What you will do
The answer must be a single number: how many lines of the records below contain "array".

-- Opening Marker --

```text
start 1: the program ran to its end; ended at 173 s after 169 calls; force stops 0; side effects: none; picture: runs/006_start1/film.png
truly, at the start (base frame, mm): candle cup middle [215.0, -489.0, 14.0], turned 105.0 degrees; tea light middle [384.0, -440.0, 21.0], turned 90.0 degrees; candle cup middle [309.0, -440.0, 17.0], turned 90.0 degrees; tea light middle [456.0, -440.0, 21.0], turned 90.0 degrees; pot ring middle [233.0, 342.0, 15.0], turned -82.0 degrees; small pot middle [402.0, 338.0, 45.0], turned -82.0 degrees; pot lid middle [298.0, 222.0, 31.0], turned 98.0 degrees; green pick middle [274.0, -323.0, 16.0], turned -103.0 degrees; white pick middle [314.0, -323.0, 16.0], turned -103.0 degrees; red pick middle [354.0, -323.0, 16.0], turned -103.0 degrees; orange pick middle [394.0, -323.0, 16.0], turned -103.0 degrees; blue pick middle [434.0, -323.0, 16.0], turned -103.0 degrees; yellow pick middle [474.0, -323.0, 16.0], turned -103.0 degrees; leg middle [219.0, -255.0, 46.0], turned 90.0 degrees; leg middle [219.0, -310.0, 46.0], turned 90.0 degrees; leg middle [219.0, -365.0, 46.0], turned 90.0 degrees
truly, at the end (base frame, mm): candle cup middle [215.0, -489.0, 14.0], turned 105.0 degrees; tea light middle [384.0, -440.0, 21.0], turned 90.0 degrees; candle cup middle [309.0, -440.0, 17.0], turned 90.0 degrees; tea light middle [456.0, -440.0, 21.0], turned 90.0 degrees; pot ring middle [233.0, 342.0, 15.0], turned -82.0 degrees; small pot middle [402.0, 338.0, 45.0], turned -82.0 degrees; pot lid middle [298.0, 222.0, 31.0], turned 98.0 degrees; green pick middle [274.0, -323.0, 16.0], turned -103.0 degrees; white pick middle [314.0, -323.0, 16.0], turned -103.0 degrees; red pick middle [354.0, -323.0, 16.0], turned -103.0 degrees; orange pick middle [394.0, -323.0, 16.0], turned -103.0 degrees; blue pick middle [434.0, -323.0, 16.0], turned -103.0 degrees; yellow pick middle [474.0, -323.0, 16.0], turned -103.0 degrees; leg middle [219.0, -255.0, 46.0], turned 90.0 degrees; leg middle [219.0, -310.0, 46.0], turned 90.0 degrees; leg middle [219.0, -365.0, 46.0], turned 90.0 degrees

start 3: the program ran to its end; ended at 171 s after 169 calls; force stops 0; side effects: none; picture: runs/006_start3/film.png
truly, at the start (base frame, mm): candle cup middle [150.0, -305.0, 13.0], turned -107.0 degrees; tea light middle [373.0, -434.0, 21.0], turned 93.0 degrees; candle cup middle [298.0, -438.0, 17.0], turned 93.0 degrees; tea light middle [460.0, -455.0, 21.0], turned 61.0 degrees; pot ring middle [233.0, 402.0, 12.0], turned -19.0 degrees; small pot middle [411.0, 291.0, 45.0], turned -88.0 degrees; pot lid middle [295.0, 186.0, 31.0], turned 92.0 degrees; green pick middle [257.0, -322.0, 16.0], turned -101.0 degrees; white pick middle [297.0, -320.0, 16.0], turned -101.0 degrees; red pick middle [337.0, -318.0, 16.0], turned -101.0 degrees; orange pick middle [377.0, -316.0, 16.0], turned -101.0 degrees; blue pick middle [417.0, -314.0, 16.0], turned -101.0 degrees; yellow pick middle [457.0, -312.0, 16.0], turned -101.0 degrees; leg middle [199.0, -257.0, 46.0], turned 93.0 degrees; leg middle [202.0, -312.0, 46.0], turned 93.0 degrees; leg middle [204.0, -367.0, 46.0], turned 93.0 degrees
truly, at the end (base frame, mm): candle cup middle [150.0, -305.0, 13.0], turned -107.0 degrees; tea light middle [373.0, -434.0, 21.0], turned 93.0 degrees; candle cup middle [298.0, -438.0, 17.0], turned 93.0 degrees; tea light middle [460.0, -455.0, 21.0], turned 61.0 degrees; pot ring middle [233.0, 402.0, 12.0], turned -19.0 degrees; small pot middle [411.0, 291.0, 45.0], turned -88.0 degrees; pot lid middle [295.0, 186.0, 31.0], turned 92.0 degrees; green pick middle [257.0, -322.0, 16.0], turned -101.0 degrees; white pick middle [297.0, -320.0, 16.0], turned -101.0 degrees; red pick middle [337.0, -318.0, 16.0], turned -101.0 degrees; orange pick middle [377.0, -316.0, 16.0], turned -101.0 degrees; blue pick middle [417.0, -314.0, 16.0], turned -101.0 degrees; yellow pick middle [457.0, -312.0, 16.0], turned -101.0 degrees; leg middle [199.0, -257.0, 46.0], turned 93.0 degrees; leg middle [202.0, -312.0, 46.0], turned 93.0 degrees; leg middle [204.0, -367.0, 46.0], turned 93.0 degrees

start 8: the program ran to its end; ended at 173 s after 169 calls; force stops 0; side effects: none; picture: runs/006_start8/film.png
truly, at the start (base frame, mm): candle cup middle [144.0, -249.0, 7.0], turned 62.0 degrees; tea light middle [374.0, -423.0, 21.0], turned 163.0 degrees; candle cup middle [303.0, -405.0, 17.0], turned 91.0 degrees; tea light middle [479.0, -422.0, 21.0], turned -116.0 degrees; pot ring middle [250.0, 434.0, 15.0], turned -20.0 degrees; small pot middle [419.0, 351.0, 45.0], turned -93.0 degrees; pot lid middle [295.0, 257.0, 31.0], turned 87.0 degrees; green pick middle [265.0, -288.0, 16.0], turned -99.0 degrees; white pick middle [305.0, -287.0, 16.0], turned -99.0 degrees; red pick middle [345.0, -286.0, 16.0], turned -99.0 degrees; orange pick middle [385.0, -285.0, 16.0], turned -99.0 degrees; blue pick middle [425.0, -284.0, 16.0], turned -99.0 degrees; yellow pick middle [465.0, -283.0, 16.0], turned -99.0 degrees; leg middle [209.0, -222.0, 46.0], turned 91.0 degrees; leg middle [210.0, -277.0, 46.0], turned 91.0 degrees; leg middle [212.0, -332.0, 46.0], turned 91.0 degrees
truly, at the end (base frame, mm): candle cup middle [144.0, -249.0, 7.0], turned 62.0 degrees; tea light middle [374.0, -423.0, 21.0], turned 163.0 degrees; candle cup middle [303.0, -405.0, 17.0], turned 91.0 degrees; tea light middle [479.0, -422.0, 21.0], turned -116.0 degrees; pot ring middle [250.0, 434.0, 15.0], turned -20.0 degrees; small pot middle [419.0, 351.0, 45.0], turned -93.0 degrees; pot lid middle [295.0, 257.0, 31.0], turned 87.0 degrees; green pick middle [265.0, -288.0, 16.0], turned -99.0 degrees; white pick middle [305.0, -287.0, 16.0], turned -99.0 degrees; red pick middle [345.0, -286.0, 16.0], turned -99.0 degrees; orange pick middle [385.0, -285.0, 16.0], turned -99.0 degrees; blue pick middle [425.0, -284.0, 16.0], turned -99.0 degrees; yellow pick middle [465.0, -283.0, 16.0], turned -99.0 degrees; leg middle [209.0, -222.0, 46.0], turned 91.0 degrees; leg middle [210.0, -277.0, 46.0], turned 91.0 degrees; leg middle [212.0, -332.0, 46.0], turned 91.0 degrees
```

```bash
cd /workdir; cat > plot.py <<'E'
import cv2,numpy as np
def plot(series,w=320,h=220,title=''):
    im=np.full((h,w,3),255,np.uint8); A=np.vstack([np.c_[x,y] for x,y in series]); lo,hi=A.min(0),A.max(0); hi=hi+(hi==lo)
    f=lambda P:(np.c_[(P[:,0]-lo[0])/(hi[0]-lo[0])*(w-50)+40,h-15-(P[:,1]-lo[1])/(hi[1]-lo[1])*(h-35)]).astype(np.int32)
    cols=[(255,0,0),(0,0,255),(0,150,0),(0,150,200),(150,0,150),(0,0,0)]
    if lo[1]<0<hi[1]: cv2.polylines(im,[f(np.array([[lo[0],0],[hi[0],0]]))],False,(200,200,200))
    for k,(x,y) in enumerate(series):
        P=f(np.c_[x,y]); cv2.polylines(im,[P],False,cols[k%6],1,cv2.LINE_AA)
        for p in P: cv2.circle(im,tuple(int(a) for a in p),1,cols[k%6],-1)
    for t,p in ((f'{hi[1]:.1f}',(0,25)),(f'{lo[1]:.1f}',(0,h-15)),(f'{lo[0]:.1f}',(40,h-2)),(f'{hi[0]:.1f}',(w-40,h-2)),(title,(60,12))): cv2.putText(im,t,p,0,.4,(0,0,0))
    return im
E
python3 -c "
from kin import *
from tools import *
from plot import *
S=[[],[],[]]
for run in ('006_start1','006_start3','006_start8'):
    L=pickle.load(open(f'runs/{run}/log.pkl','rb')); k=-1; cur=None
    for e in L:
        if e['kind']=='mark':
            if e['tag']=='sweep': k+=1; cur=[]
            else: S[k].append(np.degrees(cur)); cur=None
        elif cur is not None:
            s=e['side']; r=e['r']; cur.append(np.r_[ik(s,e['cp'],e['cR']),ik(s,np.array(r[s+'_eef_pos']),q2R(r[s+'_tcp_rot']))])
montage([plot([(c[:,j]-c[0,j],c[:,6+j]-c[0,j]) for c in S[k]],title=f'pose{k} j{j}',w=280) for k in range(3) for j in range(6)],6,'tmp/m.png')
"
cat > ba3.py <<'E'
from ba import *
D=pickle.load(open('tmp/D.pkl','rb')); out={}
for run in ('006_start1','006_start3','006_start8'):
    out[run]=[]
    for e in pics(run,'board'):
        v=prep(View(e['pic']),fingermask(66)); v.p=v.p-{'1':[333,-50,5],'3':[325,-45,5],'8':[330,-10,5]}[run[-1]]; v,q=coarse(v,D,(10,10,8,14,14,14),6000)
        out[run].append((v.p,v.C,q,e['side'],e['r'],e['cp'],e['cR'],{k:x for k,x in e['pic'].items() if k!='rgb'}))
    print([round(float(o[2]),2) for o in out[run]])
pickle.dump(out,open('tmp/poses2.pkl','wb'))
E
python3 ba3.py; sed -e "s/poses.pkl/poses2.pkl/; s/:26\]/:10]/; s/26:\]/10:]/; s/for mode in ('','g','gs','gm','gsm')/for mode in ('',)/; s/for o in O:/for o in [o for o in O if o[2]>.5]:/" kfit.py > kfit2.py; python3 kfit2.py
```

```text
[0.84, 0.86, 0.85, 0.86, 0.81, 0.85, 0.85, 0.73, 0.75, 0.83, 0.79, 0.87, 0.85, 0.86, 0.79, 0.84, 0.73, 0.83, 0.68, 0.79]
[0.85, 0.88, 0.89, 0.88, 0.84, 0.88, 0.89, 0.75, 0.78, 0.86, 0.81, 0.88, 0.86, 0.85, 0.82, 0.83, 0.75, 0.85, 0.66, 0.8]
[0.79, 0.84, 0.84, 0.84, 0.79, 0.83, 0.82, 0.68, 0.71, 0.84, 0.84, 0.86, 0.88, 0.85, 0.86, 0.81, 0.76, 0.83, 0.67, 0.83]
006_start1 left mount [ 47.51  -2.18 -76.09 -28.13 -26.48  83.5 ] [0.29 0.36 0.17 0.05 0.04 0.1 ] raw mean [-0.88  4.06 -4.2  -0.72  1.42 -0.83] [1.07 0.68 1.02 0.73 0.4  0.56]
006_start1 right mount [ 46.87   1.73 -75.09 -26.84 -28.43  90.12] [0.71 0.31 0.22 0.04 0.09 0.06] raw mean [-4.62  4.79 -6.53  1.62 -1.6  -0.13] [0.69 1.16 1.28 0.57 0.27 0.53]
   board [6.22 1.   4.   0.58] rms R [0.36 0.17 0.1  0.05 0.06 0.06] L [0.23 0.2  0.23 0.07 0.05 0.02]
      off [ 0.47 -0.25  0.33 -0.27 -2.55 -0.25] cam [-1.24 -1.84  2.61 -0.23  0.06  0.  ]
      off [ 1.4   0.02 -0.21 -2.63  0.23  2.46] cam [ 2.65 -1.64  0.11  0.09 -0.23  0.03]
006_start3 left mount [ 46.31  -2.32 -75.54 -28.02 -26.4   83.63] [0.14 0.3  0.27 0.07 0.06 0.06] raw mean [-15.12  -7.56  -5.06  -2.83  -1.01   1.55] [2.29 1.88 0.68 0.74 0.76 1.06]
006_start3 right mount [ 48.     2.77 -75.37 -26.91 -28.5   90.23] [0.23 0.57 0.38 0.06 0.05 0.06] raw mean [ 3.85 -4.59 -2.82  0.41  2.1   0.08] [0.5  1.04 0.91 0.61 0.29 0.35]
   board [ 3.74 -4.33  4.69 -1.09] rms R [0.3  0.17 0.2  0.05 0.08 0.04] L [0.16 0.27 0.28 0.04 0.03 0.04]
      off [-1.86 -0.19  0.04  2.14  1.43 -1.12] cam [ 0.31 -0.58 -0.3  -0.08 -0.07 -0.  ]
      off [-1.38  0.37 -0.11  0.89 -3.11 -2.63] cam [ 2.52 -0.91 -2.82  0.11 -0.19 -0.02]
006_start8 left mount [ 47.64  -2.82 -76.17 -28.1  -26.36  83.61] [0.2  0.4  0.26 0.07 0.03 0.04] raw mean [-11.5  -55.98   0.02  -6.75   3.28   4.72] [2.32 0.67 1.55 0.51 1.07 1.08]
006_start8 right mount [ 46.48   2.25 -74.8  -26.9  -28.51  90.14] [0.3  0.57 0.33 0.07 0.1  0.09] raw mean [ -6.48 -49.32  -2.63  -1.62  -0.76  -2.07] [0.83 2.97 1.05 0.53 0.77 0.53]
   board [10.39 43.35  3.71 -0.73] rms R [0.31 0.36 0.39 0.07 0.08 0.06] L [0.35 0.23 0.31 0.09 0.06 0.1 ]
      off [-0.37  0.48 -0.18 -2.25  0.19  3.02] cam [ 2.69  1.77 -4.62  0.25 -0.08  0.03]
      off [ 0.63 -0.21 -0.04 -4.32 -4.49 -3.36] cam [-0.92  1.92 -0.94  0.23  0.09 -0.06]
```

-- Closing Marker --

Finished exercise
2